Adding surge protection on all of essential devices helps to protect them from surges and prevent them from disseminating surges along their network. To ensure proper protection, surge protectors should be installed between devices, as well as at each device, to prevent surges both from damaging equipment and from travelling between devices.
From heartrate monitors to medication pumps, much of what keeps patients alive and healthy in hospitals is dependent on a steady flow of power. However, there are other critical systems in healthcare facilities that require the highest level of protection from power disruptions as well—video surveillance and access control systems. Should these stop functioning, the results could be catastrophic or even fatal. It is essential in healthcare facilities to protect the systems from damaging power spikes and surges.
The most obvious outcome of a video surveillance system not operating is the potential loss of video data. However, there are other possible outcomes that are far more damaging. Video surveillance cameras going offline due to a surge event could result in a hospital missing vital footage of a patient wandering into an unauthorized area or harming themselves.
Downtime on access control systems presents a similar risk—without proper access control, hazardous equipment or high-security areas like neonatal wards or drug closets containing controlled medications may be freely accessible. It’s essential that surveillance, access control and other security systems remain online at all times. Surge protection can help ensure that these critical systems avoid downtime.
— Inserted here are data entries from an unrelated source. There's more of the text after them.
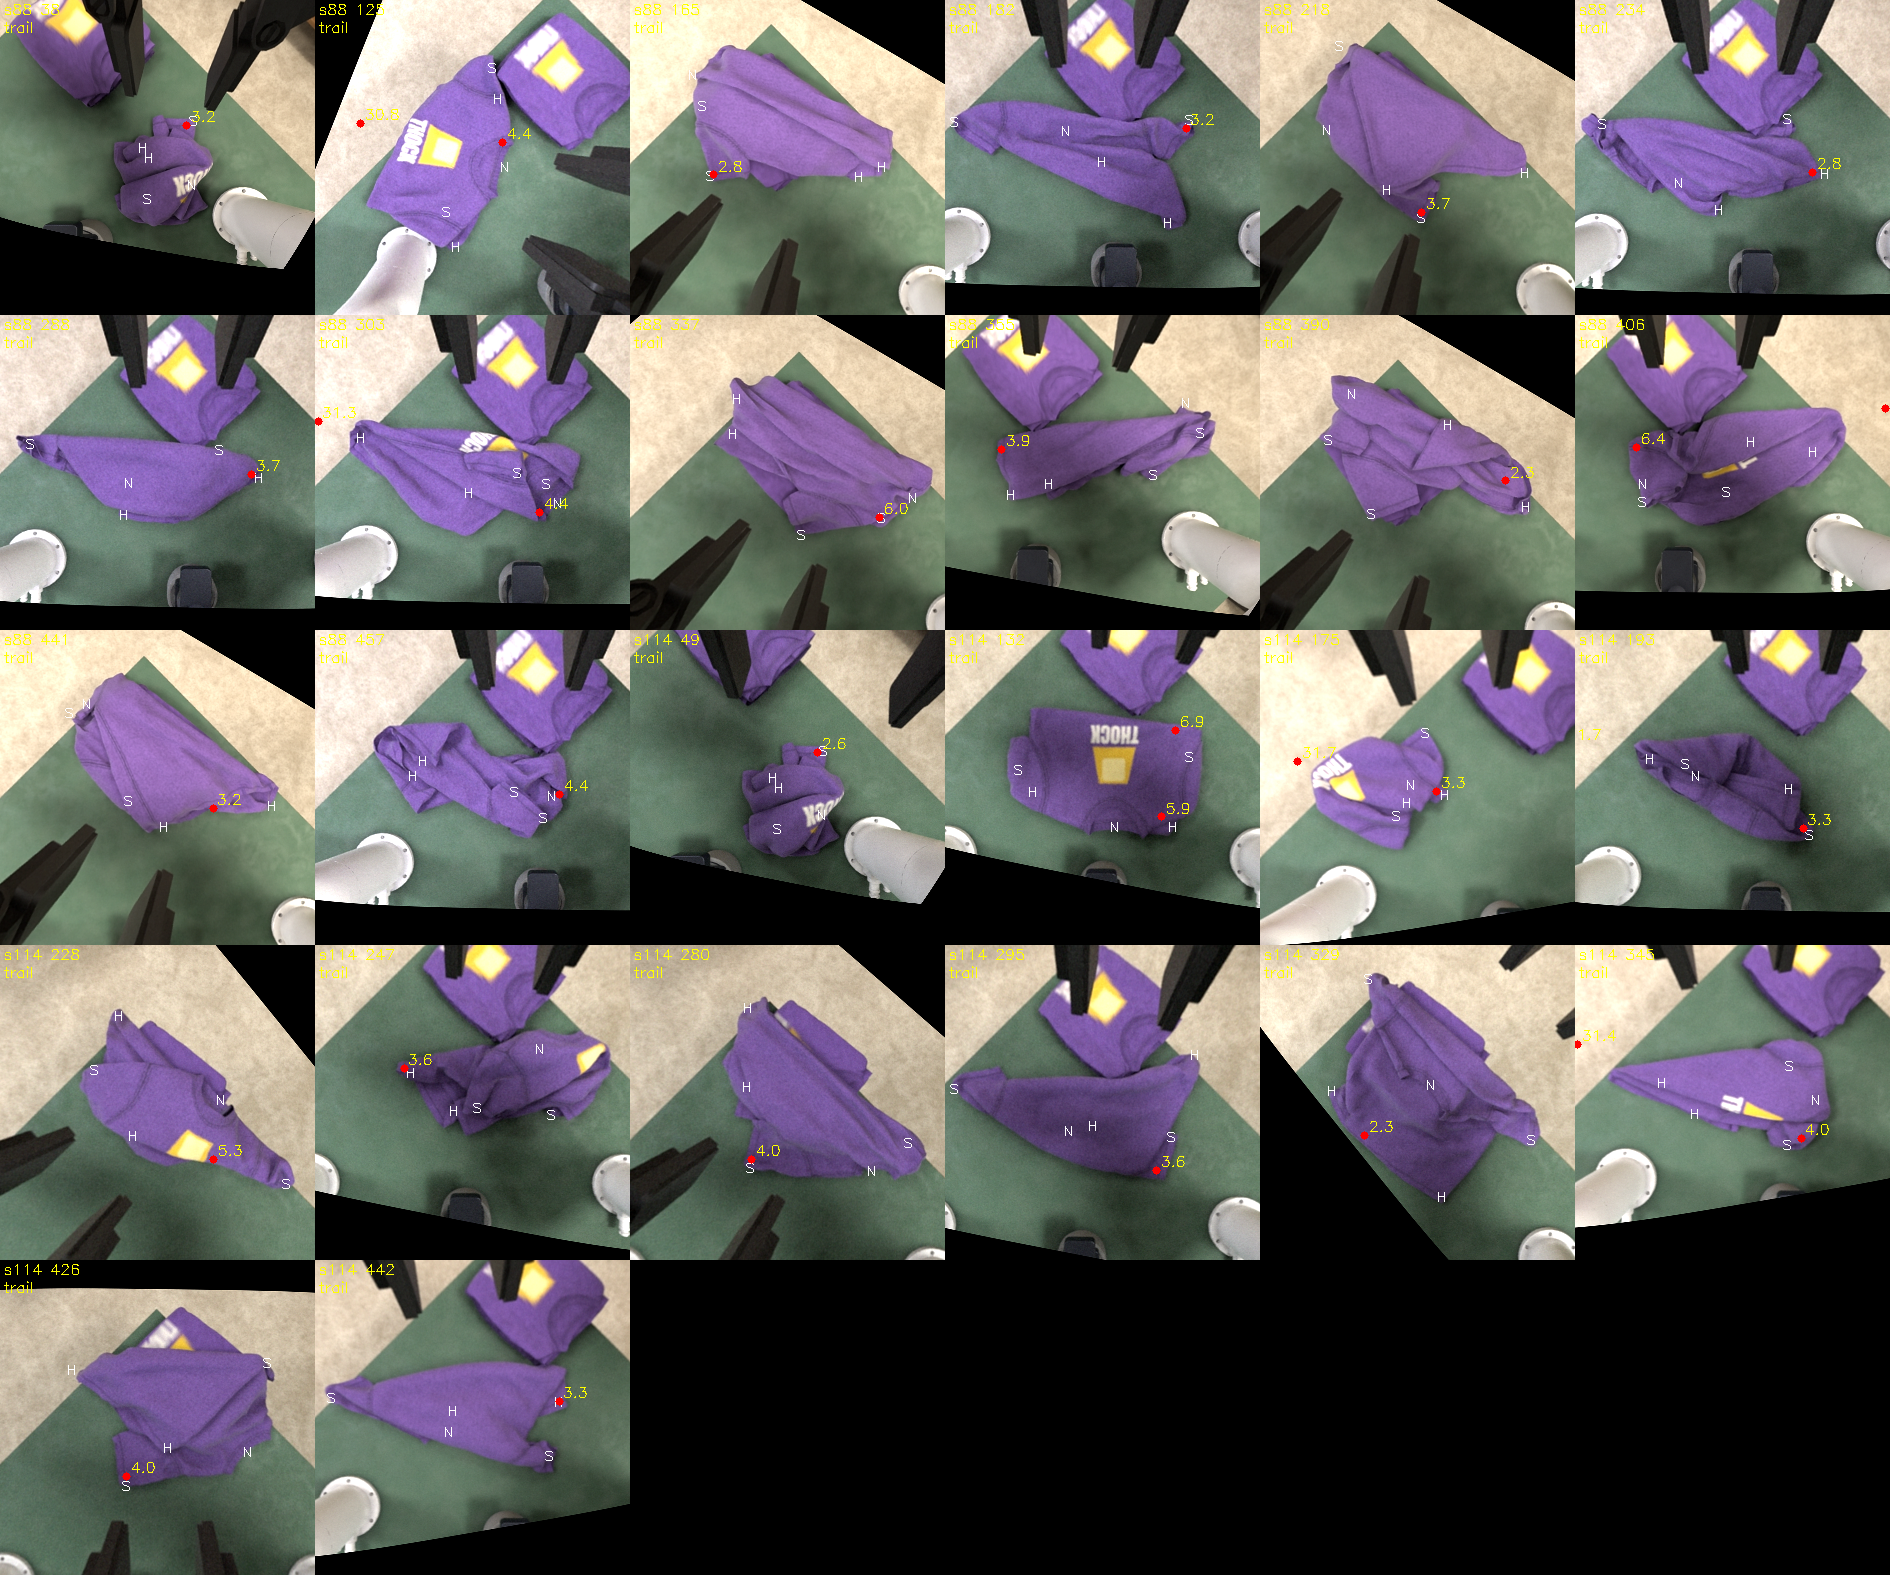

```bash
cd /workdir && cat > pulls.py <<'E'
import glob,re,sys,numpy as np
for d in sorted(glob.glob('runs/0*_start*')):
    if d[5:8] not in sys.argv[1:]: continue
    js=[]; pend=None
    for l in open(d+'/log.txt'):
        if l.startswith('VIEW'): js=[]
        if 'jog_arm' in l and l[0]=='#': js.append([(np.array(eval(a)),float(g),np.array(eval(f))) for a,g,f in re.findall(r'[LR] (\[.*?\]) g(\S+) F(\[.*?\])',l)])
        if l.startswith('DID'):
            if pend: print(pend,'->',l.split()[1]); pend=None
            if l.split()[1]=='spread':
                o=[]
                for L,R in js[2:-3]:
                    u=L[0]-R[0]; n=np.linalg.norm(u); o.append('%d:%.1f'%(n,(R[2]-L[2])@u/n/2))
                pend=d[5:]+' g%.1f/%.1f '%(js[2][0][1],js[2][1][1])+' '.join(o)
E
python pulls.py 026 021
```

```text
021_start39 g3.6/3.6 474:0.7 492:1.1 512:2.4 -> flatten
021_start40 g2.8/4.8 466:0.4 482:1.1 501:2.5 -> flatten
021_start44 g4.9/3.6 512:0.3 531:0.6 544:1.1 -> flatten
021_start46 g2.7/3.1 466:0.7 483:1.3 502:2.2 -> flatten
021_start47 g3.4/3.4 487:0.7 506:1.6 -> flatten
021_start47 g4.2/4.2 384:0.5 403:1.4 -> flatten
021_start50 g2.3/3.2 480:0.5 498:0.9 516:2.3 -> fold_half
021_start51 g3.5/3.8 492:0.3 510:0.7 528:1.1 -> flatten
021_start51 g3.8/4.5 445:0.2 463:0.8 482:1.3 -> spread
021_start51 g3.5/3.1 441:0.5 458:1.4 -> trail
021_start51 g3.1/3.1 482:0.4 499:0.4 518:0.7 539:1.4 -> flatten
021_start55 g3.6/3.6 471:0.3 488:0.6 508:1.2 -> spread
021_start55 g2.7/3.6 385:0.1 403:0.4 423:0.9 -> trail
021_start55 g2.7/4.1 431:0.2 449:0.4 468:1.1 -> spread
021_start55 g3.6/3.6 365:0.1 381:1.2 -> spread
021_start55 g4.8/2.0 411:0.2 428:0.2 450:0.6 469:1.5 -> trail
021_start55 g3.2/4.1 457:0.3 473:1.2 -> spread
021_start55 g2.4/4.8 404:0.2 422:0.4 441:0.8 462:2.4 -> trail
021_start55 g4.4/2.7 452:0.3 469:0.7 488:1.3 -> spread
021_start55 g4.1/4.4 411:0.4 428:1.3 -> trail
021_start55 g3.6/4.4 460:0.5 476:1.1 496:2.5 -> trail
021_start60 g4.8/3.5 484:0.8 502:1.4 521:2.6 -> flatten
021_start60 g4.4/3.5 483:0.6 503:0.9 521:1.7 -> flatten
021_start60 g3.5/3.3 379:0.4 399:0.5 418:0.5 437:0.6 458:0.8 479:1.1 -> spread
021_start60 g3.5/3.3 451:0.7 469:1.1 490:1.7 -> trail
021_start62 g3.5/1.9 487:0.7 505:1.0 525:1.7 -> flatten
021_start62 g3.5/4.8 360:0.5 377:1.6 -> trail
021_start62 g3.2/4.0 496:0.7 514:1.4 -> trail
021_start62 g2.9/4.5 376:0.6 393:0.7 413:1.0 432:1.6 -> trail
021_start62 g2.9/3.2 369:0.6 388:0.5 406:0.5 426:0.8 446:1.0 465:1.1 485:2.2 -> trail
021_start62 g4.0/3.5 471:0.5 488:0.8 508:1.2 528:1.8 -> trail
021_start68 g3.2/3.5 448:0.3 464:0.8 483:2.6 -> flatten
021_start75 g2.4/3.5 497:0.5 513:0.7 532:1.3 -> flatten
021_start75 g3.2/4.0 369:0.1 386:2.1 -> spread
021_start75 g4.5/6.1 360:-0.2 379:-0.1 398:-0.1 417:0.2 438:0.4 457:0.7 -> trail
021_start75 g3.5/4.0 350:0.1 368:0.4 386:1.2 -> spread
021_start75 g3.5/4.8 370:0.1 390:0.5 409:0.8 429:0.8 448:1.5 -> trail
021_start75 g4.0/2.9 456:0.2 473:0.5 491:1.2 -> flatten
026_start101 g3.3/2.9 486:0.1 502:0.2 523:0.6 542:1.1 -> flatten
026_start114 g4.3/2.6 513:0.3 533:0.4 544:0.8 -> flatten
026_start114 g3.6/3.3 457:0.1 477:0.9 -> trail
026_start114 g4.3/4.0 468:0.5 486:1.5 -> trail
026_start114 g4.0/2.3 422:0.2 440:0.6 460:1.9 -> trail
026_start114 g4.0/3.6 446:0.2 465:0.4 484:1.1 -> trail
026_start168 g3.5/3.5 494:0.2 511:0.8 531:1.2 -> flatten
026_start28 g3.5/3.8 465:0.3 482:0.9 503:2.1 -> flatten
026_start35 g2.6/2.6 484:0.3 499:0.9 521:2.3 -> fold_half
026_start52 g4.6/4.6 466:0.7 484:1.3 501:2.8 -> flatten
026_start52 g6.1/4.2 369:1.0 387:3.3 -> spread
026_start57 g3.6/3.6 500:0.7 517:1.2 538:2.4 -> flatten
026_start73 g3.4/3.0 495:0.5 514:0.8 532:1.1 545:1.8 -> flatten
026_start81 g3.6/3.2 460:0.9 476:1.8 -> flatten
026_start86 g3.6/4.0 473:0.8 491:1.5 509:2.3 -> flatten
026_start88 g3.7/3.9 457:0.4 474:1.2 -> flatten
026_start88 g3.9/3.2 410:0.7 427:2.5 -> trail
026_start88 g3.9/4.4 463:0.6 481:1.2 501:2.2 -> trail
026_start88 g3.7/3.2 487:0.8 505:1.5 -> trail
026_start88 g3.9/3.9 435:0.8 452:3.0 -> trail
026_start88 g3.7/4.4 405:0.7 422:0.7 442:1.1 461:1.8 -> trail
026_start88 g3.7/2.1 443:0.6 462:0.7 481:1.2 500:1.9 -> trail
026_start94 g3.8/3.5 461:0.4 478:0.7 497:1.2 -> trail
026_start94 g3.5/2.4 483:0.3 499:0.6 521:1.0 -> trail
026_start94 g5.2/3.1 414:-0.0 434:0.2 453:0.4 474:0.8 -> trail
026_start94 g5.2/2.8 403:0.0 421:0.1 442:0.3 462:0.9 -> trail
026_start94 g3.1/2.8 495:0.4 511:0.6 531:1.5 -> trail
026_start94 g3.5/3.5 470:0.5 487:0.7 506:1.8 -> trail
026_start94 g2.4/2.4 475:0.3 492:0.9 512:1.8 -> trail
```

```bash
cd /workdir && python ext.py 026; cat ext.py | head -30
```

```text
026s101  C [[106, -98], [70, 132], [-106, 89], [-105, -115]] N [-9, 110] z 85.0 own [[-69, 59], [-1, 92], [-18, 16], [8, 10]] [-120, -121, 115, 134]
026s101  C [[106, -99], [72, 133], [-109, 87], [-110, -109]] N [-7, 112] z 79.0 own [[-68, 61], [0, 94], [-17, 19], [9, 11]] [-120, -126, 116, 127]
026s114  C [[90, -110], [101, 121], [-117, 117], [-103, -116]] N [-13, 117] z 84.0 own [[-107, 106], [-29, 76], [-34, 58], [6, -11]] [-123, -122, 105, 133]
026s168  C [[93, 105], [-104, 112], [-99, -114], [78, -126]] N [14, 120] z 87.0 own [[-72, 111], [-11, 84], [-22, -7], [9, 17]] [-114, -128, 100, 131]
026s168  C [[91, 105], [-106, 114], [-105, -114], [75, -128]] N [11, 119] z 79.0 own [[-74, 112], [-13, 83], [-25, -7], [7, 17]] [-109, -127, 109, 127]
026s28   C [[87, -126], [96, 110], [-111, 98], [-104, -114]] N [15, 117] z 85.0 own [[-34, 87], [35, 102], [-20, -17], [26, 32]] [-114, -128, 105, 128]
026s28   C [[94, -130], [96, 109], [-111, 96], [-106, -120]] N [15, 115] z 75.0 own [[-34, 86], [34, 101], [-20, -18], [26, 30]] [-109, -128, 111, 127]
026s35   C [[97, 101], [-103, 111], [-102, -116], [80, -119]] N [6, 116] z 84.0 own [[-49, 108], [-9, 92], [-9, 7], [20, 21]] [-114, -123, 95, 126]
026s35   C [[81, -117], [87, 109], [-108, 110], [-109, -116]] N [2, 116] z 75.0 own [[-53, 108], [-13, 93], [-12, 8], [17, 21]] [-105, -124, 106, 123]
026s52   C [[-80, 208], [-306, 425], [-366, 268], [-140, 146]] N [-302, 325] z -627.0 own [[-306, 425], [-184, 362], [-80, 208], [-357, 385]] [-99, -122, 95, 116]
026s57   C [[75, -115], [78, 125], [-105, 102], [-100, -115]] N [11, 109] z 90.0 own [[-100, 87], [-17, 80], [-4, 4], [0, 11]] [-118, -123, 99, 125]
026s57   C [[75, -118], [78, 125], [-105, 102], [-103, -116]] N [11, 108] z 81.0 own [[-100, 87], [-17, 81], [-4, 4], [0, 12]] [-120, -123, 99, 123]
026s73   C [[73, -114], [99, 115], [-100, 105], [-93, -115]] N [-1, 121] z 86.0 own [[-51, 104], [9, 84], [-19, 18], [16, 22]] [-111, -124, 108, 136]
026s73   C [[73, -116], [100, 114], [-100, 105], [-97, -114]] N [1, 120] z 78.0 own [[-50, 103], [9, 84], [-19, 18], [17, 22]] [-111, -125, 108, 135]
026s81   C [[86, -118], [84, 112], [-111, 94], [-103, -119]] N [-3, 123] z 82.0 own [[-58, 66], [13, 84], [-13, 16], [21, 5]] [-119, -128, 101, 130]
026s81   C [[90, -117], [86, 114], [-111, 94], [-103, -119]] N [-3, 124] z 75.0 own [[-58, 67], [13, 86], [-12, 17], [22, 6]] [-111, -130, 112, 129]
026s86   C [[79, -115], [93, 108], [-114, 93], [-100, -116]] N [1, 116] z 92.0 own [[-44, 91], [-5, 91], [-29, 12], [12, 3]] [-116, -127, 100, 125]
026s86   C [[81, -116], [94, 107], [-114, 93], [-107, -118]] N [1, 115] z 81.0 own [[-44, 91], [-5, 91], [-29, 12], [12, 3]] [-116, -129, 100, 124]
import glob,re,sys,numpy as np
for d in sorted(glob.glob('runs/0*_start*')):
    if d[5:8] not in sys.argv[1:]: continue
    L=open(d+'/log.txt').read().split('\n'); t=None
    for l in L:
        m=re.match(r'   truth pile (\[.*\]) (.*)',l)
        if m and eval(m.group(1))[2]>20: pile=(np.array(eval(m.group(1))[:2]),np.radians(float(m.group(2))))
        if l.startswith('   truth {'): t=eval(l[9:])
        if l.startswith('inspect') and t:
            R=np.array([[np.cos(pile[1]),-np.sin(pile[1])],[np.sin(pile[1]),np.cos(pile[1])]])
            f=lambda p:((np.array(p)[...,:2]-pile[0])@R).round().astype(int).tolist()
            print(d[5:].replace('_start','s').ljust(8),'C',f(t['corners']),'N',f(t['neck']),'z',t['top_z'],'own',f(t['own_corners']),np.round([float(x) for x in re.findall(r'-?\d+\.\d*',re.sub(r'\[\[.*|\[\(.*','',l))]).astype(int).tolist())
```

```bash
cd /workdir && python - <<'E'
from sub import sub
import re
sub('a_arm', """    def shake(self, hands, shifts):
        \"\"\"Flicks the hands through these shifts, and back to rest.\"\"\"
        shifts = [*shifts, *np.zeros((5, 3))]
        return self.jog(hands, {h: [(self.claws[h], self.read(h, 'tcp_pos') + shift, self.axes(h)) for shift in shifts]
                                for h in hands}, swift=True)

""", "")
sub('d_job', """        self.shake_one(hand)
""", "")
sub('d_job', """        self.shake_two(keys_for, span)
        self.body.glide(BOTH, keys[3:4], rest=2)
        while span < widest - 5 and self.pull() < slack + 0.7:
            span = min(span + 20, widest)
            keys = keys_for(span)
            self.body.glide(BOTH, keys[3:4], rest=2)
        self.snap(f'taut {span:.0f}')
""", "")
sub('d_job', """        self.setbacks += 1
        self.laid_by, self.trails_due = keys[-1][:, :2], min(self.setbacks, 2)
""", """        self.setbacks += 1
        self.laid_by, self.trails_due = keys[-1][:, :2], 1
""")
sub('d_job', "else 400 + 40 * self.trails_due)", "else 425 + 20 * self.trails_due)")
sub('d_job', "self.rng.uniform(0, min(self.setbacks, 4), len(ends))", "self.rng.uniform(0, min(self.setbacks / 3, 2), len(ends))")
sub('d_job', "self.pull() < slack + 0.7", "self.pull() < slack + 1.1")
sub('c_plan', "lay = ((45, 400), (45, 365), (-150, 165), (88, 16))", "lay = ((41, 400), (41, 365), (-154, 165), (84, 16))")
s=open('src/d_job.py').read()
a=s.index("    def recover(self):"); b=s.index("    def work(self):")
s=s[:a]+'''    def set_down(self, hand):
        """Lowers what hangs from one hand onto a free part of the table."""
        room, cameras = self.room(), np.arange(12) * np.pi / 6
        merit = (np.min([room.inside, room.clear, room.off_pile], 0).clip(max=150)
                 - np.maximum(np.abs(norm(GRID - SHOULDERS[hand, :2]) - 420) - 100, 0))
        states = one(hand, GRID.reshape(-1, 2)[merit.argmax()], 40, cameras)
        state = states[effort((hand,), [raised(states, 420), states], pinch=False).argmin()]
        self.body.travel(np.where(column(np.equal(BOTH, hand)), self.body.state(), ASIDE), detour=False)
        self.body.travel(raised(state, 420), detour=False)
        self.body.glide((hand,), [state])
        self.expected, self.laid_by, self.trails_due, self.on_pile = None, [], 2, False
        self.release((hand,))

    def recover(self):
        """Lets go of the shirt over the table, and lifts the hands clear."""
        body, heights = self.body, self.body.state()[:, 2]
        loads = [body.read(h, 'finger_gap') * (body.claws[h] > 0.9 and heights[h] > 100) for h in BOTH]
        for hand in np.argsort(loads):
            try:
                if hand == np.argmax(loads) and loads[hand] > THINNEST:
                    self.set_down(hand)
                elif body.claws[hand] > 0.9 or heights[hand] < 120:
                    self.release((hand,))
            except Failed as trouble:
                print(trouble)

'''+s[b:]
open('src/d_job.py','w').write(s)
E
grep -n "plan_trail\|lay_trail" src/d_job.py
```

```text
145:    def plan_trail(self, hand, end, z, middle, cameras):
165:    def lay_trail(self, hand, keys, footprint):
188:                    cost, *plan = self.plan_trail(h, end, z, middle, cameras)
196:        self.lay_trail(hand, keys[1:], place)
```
Loss of critical video surveillance and access control systems can create tremendous liabilities for hospitals in addition to the danger it presents for patient care. If these systems go offline, other security functions may also cease to function properly. In healthcare facilities with maternity wards, for example, a variety of access control and other electronic solutions exist to protect newborns from abduction. Should these systems go down due to a surge, newborns may suddenly be at risk, additionally creating a liability risk to the facility. If a newborn is abducted, a lack of video surveillance data around the time of the incident greatly magnifies the severity of both the catastrophe and the liability. All of this can be prevented by making sure these systems remain up and running in the event of a damaging power surge.
As more services move to the cloud and devices join the network, the risk of damaging surges migrating to other parts of a facility increases. When all devices are networked across systems, a surge could move from a surveillance camera, for example, through a digital network to a device on another system. Putting surge protection in place on these devices, and especially at locations where the network moves from outside the facility to the inside, can help prevent surges from spreading across a network and damaging or destroying multiple devices or systems.
Healthcare facilities need to be able to keep all of their systems up and running. Protecting video surveillance and access control from damaging power events with surge protection can help to protect a facility, its employees and its patients.
There is no such thing as a facility or organization that is free from the risk of power surges or lightning strikes. Sudden, severe voltage surges like those from lightning can cause almost immediate and total failure of security equipment. However, even small power voltage surges can deteriorate sensitive circuitry over an extended period of time.
For every type of organization, whether it’s a sports stadium, warehouse, hospital, convenience store or a data center, the cost of surge protection for essential security systems is an intelligent investment that delivers tangible ROI by protecting from power surges and lightning strikes and avoiding costly downtime. Incorporating surge protection into a facility is easy and affordable, and is the best way to ensure that security equipment is safe.